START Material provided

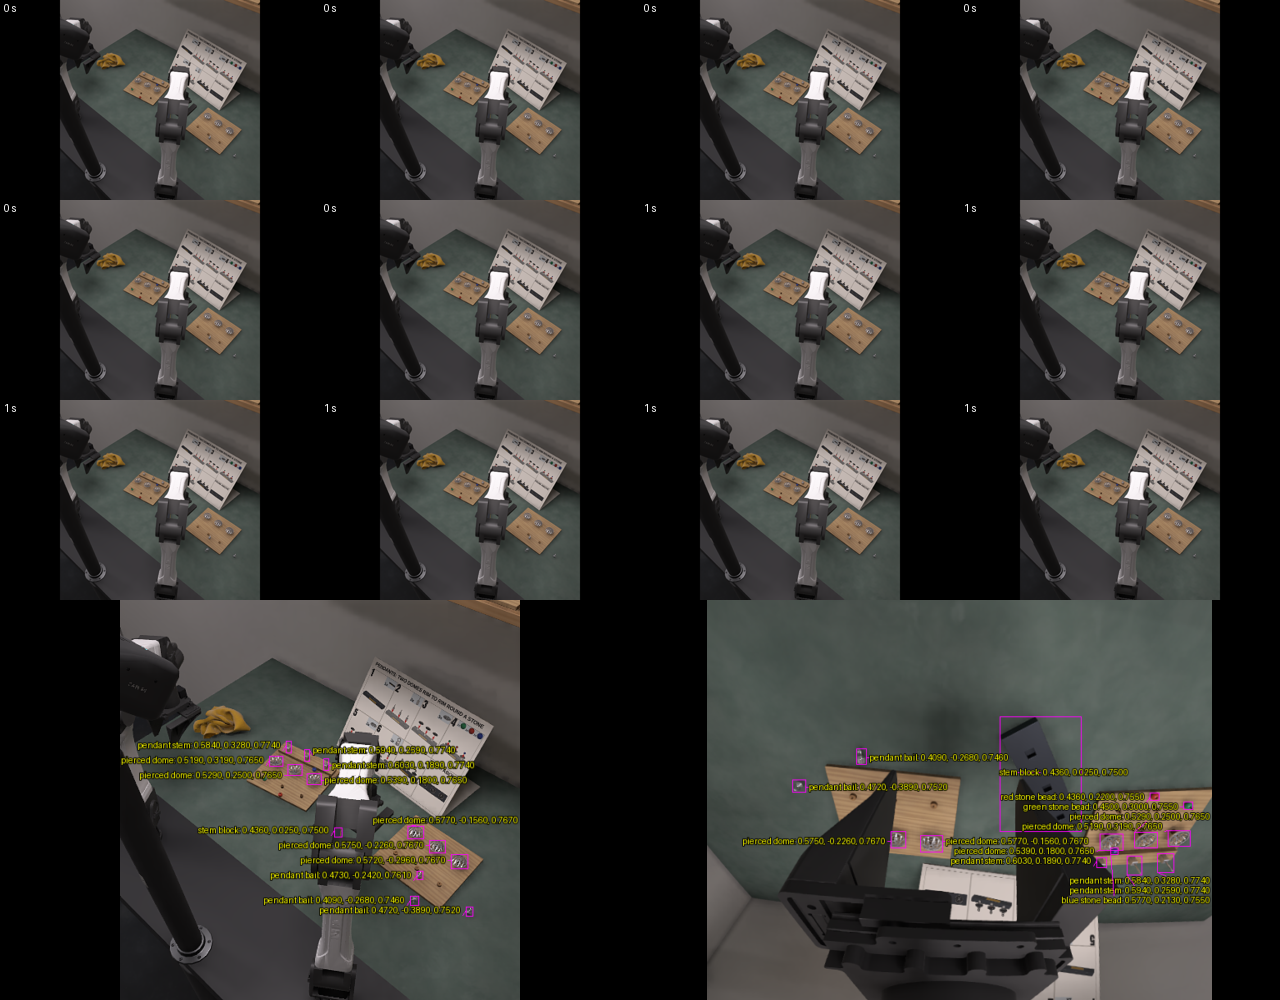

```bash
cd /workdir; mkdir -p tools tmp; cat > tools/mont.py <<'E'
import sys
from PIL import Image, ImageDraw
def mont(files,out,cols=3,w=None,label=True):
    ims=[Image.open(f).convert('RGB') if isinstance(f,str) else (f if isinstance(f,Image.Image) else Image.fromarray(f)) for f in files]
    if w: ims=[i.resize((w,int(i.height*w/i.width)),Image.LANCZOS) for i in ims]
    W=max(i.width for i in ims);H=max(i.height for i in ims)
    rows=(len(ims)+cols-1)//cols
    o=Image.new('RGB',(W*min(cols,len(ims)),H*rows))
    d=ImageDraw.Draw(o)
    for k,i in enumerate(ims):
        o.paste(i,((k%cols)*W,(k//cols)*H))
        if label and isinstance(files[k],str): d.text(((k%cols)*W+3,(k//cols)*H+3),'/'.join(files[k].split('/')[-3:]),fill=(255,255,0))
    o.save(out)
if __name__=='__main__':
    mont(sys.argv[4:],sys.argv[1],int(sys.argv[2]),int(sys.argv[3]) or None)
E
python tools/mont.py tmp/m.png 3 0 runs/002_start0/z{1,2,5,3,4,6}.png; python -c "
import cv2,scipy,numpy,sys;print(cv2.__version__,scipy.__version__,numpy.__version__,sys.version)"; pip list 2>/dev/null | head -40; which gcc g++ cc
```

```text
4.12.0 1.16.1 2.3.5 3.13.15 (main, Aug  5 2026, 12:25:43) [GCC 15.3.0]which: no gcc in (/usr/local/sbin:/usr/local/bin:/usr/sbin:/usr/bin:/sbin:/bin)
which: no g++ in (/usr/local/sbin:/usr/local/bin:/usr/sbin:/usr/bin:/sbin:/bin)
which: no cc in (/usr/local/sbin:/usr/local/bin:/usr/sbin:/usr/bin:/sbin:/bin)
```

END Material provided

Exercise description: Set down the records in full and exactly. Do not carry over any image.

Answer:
```bash
cd /workdir; mkdir -p tools tmp; cat > tools/mont.py <<'E'
import sys
from PIL import Image, ImageDraw
def mont(files,out,cols=3,w=None,label=True):
    ims=[Image.open(f).convert('RGB') if isinstance(f,str) else (f if isinstance(f,Image.Image) else Image.fromarray(f)) for f in files]
    if w: ims=[i.resize((w,int(i.height*w/i.width)),Image.LANCZOS) for i in ims]
    W=max(i.width for i in ims);H=max(i.height for i in ims)
    rows=(len(ims)+cols-1)//cols
    o=Image.new('RGB',(W*min(cols,len(ims)),H*rows))
    d=ImageDraw.Draw(o)
    for k,i in enumerate(ims):
        o.paste(i,((k%cols)*W,(k//cols)*H))
        if label and isinstance(files[k],str): d.text(((k%cols)*W+3,(k//cols)*H+3),'/'.join(files[k].split('/')[-3:]),fill=(255,255,0))
    o.save(out)
if __name__=='__main__':
    mont(sys.argv[4:],sys.argv[1],int(sys.argv[2]),int(sys.argv[3]) or None)
E
python tools/mont.py tmp/m.png 3 0 runs/002_start0/z{1,2,5,3,4,6}.png; python -c "
import cv2,scipy,numpy,sys;print(cv2.__version__,scipy.__version__,numpy.__version__,sys.version)"; pip list 2>/dev/null | head -40; which gcc g++ cc
```

```text
4.12.0 1.16.1 2.3.5 3.13.15 (main, Aug  5 2026, 12:25:43) [GCC 15.3.0]which: no gcc in (/usr/local/sbin:/usr/local/bin:/usr/sbin:/usr/bin:/sbin:/bin)
which: no g++ in (/usr/local/sbin:/usr/local/bin:/usr/sbin:/usr/bin:/sbin:/bin)
which: no cc in (/usr/local/sbin:/usr/local/bin:/usr/sbin:/usr/bin:/sbin:/bin)
```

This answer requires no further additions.